Want to Be the Go-To Dentist? Start By Understanding Who You Are

How many dental practices are within a 5- or 10-mile radius of your own? Probably too many, if you’re being honest. So how do you differentiate yourself from the competition? Before you start setting grandiose goals, take a closer look at who you are and your practice culture. Aligning those two are key if you’re to become the go-to dentist in your area.

"What keeps them coming back...is the practice culture"

How oversaturated is the dental practice marketplace? Maureen Uy, managing partner of Uy Communications says that in some more densely populated regions, “you can’t toss a nickel without hitting a dentist.”

The question then for patients is, why go to one dentist over another? And that’s why it’s so important for dentists to distinguish themselves from their peers, and their competition.


Uy, whose company specializes in developing marketing plans for medical, dental and legal practices, says that dentists often look to distinguish themselves by adding new services, such as sleep apnea screenings. But the best approach, she says, is going back to the basics of marketing.

“We ask them, if there’s only one procedure you could do, and it’s highly profitable, and you could do it with your hands tied behind your back and eyes shut, which is it? “she explains. “And from there, we prioritize down.”

Why ask the question? Uy says that 9 out of 10 times there’s a dichotomy between what service is most profitable for the practice, versus what the dentists want to be known for, versus what they want to add to their repertoire.
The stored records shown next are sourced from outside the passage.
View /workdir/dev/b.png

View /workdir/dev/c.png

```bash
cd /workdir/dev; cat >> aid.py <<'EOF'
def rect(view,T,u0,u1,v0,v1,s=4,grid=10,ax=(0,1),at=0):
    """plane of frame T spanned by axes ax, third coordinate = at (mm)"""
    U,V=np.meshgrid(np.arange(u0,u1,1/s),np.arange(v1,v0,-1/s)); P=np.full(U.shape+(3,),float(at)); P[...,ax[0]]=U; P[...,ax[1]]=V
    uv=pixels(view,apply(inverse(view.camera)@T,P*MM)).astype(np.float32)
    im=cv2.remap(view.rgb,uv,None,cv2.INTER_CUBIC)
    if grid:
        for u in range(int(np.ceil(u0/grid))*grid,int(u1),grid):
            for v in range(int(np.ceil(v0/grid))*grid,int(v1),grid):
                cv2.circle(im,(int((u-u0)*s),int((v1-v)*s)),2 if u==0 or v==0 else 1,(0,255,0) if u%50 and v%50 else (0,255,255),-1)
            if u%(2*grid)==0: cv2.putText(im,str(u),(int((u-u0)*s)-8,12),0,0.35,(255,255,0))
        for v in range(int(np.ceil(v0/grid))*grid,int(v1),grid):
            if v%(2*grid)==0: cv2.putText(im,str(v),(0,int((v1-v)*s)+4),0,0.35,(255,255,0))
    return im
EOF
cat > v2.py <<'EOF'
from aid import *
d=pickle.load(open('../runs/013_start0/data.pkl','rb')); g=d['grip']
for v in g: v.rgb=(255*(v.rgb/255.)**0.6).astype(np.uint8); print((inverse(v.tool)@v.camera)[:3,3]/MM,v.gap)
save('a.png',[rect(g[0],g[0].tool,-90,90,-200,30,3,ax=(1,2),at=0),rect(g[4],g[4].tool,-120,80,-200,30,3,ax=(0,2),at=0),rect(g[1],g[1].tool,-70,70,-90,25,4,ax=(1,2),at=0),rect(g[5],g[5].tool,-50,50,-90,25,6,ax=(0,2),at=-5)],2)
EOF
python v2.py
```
That’s why she recommends dentists first focus on what they’re good at.

“We don’t want them tainted by looking at their competition and saying, ‘Oh, we want to do that too,’” Uy explains, “because sometimes it just doesn’t match their practice culture.”

It’s all part of the strategy, Uy says, of having dentists look inward at themselves, but also compare that desire of what they want to be with the reality of what their practice is bringing in. Does that socio-demographic support the goals of where they want to go with the practice?

“And then in terms of where they want to go, can their socio-demographic client base support it?” Uy asks, rhetorically. “It comes down to the psychological versus the factual. That’s the discovery and analysis that has to happen before you can say, let’s add on veneers and flippers and sleep apnea and everything else to our practice.”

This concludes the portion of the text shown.